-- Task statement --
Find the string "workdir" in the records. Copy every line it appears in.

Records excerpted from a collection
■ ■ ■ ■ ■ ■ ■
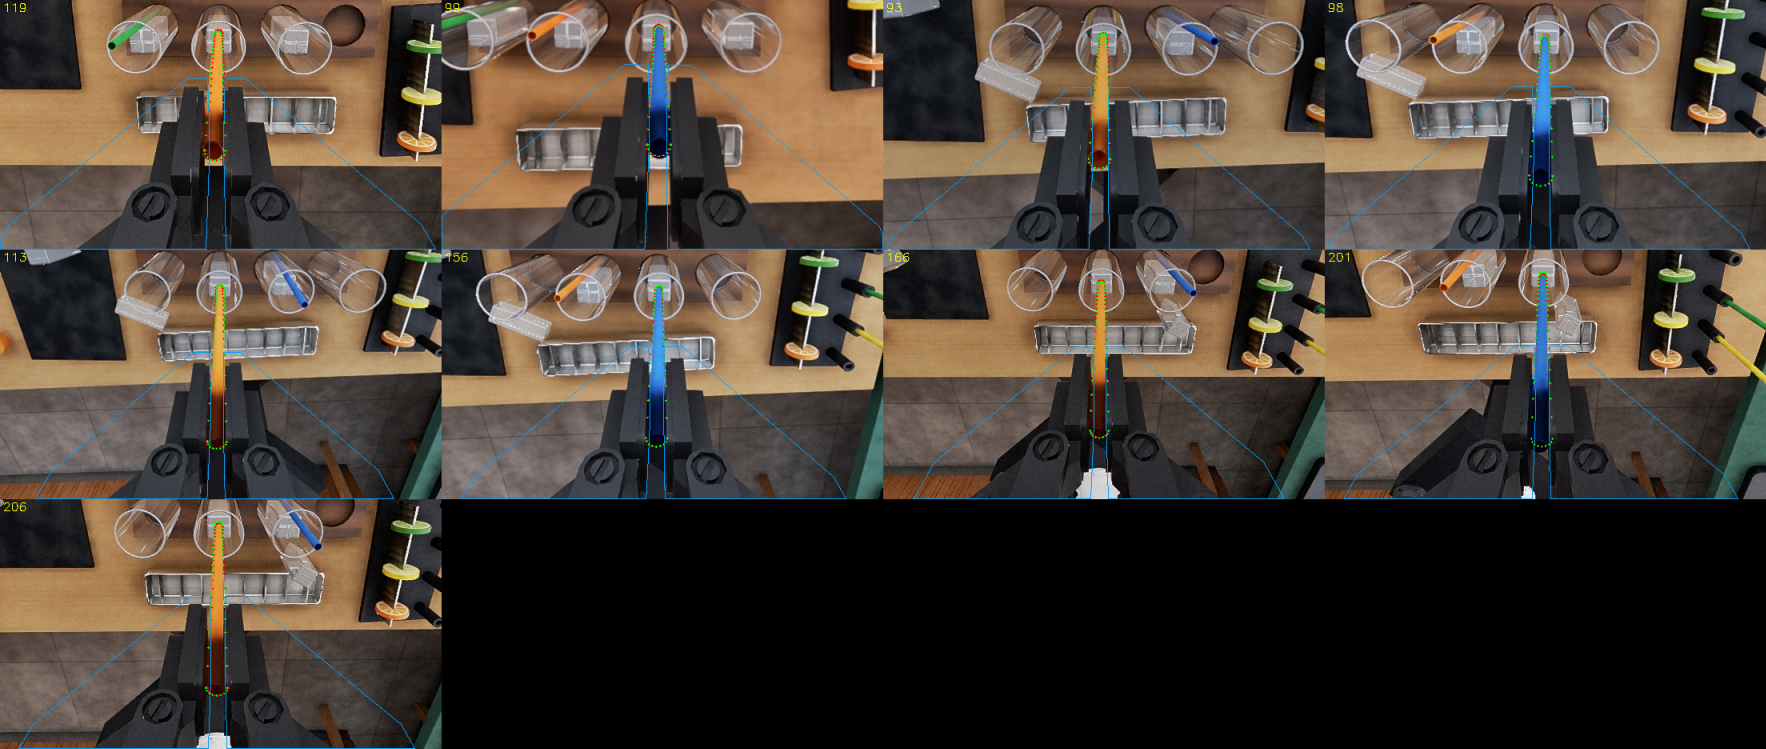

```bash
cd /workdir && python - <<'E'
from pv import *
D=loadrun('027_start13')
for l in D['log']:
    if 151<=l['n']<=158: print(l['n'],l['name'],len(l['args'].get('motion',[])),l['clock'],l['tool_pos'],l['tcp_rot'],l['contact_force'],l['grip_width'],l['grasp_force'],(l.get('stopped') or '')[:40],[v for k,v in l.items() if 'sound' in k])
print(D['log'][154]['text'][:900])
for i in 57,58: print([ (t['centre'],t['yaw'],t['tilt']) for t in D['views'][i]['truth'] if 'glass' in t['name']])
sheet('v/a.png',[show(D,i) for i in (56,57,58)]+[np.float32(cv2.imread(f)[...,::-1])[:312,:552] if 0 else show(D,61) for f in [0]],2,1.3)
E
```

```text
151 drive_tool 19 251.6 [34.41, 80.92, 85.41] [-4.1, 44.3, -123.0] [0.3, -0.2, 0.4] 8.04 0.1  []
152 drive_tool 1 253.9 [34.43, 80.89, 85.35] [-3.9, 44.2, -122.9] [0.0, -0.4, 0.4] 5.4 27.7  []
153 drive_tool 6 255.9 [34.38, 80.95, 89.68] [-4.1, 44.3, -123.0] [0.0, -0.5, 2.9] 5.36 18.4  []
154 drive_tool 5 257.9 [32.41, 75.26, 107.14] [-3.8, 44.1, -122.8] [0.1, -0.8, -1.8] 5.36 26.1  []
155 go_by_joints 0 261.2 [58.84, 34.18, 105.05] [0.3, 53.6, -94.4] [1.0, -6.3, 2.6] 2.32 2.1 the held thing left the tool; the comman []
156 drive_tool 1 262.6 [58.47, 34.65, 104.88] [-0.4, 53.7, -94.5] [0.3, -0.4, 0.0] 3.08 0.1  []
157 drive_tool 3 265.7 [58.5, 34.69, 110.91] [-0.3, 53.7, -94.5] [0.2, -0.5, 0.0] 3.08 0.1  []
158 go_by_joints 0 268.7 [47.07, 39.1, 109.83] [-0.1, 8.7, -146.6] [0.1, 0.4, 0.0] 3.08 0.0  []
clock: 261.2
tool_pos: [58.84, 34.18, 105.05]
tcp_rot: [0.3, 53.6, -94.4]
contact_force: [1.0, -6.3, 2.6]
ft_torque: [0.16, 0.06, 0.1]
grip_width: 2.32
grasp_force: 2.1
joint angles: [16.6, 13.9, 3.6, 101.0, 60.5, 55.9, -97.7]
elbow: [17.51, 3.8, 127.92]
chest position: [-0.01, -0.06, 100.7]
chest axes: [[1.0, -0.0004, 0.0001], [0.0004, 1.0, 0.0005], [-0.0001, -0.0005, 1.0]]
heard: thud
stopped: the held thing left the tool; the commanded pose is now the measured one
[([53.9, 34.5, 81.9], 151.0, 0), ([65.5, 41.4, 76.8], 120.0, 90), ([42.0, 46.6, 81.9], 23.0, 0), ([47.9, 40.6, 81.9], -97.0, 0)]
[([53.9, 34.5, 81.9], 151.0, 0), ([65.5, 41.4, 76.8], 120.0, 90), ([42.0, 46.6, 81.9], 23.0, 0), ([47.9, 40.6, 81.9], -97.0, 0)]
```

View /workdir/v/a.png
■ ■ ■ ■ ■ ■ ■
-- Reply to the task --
cd /workdir && python - <<'E'
View /workdir/v/a.png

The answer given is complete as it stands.